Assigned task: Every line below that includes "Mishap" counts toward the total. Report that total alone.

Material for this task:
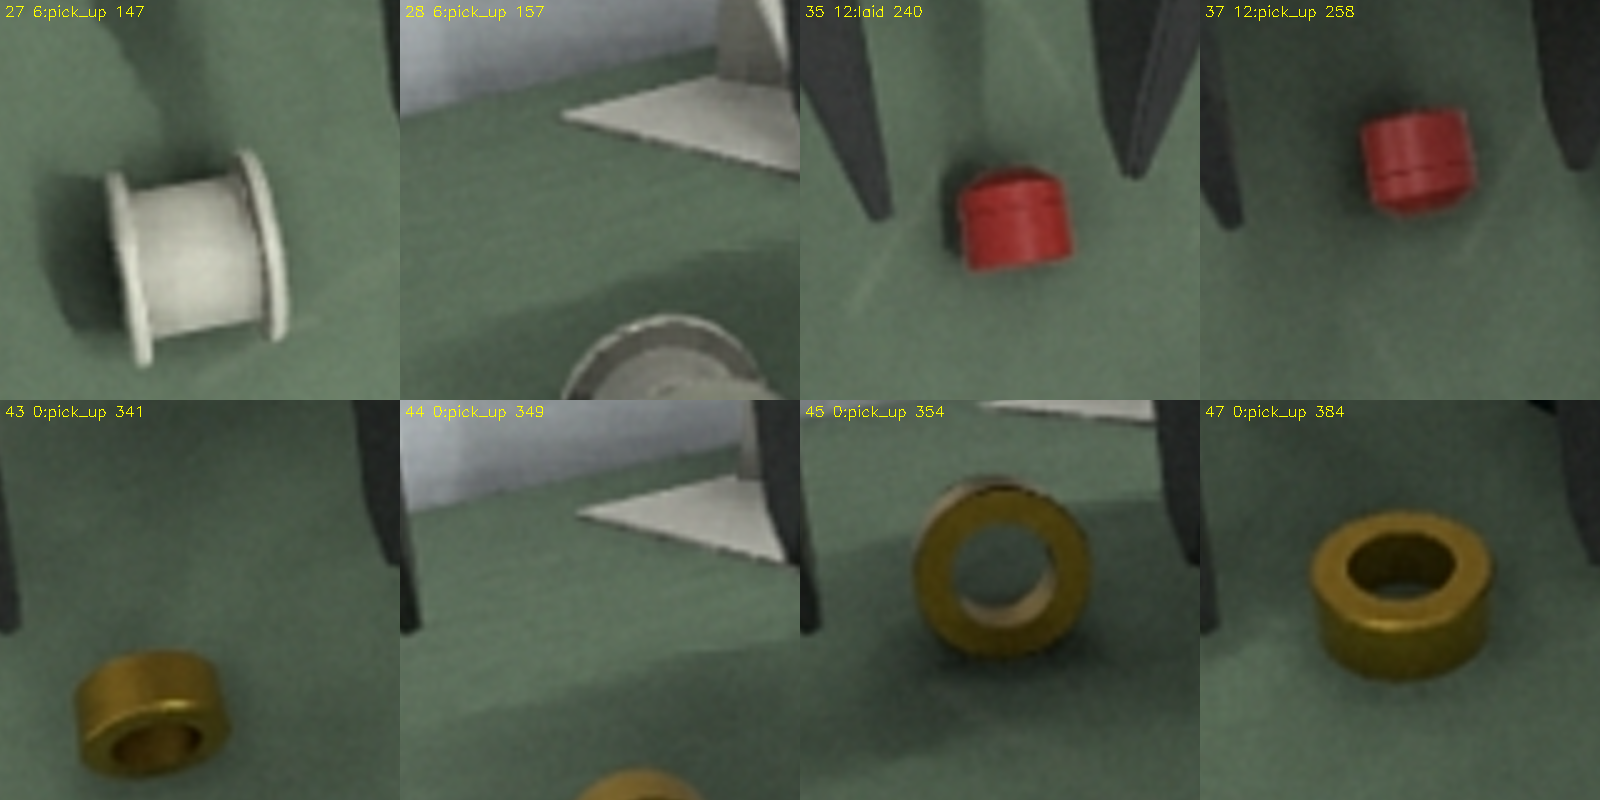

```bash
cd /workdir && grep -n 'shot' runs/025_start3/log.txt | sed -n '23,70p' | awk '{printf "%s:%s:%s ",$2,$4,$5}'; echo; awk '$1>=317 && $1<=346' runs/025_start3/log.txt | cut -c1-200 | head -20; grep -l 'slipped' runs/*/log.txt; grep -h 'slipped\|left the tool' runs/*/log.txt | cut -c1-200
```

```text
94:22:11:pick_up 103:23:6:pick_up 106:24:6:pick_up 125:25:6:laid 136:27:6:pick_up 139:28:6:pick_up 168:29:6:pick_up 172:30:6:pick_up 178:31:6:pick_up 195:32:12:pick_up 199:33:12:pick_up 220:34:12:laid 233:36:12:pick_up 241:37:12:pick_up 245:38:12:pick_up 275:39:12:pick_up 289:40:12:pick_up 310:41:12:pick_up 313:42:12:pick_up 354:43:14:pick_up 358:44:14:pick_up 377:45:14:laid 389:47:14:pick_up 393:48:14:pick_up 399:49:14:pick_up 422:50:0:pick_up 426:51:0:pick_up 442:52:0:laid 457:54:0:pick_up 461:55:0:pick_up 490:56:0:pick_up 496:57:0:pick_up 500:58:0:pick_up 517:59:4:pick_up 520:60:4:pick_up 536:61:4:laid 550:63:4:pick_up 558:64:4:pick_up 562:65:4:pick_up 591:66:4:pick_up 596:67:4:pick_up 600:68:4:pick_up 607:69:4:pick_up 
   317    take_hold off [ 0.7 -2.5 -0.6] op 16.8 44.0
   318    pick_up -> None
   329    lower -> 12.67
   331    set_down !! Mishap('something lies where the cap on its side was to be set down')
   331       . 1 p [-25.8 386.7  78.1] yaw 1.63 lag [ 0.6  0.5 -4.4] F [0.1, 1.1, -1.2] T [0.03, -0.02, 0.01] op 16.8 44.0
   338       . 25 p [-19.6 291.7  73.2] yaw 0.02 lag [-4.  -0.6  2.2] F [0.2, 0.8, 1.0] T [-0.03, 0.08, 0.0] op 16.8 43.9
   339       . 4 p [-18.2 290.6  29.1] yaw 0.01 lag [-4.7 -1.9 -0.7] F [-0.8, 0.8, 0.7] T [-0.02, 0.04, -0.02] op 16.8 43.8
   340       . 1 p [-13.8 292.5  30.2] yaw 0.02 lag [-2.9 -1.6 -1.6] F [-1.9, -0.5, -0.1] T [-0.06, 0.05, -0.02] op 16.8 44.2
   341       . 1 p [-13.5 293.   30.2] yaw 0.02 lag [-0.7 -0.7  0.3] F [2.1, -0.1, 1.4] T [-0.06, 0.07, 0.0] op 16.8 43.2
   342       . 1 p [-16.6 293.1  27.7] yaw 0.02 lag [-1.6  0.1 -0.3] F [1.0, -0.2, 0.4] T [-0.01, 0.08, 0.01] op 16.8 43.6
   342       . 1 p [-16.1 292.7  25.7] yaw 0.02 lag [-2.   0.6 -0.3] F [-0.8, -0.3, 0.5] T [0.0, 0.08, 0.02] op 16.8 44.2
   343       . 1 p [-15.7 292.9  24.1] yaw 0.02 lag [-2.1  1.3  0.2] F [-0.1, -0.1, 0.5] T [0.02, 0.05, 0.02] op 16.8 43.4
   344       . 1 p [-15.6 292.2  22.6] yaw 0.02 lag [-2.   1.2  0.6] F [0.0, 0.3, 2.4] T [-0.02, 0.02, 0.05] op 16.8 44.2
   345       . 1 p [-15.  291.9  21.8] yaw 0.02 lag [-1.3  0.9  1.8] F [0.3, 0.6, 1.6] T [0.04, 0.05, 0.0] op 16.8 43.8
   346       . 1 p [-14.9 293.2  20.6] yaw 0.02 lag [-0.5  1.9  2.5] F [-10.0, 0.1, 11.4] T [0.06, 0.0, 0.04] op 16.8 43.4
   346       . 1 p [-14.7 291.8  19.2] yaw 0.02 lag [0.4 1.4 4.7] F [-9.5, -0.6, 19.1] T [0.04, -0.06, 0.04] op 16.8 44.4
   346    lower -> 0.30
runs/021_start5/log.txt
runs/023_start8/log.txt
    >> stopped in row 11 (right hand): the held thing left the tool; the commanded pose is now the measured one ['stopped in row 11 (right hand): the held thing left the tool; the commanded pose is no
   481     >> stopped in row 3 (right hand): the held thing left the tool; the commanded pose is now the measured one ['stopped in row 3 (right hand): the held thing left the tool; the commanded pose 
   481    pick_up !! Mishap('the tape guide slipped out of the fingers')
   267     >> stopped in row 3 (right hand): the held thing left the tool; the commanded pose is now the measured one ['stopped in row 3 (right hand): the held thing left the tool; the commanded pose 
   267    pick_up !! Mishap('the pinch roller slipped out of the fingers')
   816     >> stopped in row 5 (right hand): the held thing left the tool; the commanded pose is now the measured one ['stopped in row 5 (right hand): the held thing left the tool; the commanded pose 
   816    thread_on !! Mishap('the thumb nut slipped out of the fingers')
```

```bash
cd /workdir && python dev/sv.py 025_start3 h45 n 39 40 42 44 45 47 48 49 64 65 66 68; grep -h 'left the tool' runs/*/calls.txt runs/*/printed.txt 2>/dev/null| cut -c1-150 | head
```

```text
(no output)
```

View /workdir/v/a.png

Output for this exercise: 4